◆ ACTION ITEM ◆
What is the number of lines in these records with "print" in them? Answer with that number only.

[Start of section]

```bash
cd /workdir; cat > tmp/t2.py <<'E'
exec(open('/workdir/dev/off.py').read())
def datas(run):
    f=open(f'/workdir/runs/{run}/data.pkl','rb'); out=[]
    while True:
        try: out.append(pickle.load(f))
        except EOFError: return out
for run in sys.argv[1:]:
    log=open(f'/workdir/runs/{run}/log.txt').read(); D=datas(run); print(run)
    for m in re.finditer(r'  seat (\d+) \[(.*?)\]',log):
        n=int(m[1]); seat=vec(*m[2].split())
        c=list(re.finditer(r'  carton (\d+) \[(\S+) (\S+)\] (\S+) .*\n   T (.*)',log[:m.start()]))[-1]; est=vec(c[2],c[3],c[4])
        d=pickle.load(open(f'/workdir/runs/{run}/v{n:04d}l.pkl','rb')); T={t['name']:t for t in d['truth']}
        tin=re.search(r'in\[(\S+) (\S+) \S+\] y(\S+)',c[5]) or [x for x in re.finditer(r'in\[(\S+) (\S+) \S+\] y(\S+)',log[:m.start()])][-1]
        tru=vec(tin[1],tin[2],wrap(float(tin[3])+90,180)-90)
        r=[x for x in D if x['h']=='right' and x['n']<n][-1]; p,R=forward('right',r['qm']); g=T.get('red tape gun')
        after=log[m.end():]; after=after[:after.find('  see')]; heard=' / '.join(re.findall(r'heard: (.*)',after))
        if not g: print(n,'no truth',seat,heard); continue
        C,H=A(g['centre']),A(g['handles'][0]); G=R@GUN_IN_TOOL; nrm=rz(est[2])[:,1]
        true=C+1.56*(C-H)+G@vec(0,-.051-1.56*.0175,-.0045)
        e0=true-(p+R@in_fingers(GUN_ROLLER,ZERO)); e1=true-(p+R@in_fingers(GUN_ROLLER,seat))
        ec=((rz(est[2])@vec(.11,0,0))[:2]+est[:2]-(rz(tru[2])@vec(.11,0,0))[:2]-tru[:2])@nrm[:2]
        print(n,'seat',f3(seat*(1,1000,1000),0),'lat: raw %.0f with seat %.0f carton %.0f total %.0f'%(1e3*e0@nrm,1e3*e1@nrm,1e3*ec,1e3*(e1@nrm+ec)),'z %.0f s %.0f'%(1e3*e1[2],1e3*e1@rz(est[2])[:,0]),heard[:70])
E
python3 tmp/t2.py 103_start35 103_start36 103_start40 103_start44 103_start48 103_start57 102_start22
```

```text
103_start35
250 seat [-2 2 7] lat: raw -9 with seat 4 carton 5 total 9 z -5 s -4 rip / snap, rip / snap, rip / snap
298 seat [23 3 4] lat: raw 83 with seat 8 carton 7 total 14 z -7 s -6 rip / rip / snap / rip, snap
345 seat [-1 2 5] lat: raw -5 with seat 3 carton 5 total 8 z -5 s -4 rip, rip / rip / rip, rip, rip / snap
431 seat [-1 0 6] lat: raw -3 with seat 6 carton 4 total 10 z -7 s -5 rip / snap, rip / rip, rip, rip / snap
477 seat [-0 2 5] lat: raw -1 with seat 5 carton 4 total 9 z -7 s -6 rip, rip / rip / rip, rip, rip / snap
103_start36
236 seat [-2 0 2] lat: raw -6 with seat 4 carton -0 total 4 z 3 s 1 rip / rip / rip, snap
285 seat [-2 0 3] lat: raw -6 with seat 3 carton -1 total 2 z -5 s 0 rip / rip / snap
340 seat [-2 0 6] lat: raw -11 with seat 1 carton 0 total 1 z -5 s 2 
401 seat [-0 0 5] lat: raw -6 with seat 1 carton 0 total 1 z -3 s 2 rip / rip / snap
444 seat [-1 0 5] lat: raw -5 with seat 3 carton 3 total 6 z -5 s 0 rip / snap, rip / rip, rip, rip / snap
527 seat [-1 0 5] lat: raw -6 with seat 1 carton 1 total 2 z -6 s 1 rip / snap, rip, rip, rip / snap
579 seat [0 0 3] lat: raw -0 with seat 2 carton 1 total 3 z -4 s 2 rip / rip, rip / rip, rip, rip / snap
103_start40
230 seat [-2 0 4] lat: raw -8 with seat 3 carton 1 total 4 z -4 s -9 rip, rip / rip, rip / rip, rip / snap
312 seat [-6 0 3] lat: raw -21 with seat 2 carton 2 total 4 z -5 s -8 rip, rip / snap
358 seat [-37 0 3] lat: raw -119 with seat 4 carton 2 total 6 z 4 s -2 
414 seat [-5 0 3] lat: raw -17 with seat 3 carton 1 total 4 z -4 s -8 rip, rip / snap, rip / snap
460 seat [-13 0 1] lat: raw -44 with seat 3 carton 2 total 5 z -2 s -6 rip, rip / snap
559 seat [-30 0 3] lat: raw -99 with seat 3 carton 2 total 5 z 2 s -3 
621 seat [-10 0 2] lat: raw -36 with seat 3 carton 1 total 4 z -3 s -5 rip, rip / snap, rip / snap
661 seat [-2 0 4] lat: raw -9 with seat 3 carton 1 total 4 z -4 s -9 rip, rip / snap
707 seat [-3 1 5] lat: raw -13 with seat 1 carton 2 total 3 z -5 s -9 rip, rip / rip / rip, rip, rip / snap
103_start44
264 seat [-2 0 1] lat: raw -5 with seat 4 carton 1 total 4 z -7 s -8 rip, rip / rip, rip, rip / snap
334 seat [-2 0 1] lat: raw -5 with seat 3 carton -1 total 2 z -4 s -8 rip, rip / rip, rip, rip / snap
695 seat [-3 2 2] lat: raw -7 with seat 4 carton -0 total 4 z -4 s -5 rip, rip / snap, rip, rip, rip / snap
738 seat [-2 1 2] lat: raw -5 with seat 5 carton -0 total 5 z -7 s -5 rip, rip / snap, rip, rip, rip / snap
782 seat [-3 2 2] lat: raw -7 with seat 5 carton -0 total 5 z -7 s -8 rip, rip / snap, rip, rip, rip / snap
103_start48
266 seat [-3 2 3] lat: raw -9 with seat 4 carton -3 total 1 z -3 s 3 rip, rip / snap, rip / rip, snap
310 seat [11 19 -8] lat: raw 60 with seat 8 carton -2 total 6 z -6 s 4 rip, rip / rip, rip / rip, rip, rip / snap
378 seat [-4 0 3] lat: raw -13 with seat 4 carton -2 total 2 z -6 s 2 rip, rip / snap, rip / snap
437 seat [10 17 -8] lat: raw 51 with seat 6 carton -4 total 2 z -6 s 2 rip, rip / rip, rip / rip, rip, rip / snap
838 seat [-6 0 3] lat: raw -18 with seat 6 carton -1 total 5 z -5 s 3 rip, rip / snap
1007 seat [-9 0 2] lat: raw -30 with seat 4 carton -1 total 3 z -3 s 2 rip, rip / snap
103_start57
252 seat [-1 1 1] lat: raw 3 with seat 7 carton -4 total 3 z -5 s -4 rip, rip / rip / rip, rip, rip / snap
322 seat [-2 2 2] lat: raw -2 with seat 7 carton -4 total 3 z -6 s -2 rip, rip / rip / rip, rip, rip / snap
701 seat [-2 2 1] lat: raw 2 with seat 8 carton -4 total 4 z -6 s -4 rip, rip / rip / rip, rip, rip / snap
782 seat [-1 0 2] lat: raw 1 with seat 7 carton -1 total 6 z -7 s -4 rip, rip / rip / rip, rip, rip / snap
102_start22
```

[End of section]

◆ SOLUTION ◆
3